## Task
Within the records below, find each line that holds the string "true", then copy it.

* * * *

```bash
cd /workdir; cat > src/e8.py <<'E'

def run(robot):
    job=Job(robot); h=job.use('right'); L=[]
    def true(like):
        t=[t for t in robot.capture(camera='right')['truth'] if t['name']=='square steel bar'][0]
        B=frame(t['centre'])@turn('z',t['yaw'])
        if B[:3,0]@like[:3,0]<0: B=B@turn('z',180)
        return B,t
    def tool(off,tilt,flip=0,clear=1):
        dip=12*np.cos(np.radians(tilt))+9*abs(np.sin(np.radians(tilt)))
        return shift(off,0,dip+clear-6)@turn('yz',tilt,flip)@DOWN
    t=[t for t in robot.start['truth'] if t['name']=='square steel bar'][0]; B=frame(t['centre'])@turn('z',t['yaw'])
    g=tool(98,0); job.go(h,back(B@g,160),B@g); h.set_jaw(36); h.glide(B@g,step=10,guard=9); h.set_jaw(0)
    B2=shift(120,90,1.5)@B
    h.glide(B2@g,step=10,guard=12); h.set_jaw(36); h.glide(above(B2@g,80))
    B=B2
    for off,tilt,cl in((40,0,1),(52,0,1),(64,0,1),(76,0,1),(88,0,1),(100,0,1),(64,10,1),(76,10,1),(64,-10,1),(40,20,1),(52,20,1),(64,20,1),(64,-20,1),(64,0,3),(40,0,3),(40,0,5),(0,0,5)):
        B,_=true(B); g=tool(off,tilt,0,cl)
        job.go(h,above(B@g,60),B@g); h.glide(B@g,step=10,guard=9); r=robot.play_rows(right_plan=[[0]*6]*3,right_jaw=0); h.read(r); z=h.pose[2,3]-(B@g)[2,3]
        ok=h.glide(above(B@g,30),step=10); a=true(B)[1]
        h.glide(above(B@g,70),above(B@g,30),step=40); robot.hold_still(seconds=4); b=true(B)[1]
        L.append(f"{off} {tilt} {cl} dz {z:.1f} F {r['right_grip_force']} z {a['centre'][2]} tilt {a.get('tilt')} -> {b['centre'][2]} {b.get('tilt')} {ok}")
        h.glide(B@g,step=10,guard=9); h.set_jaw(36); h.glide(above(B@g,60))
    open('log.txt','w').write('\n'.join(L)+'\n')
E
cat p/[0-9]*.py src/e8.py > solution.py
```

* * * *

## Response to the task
    def true(like):
        B,_=true(B); g=tool(off,tilt,0,cl)
        ok=h.glide(above(B@g,30),step=10); a=true(B)[1]
        h.glide(above(B@g,70),above(B@g,30),step=40); robot.hold_still(seconds=4); b=true(B)[1]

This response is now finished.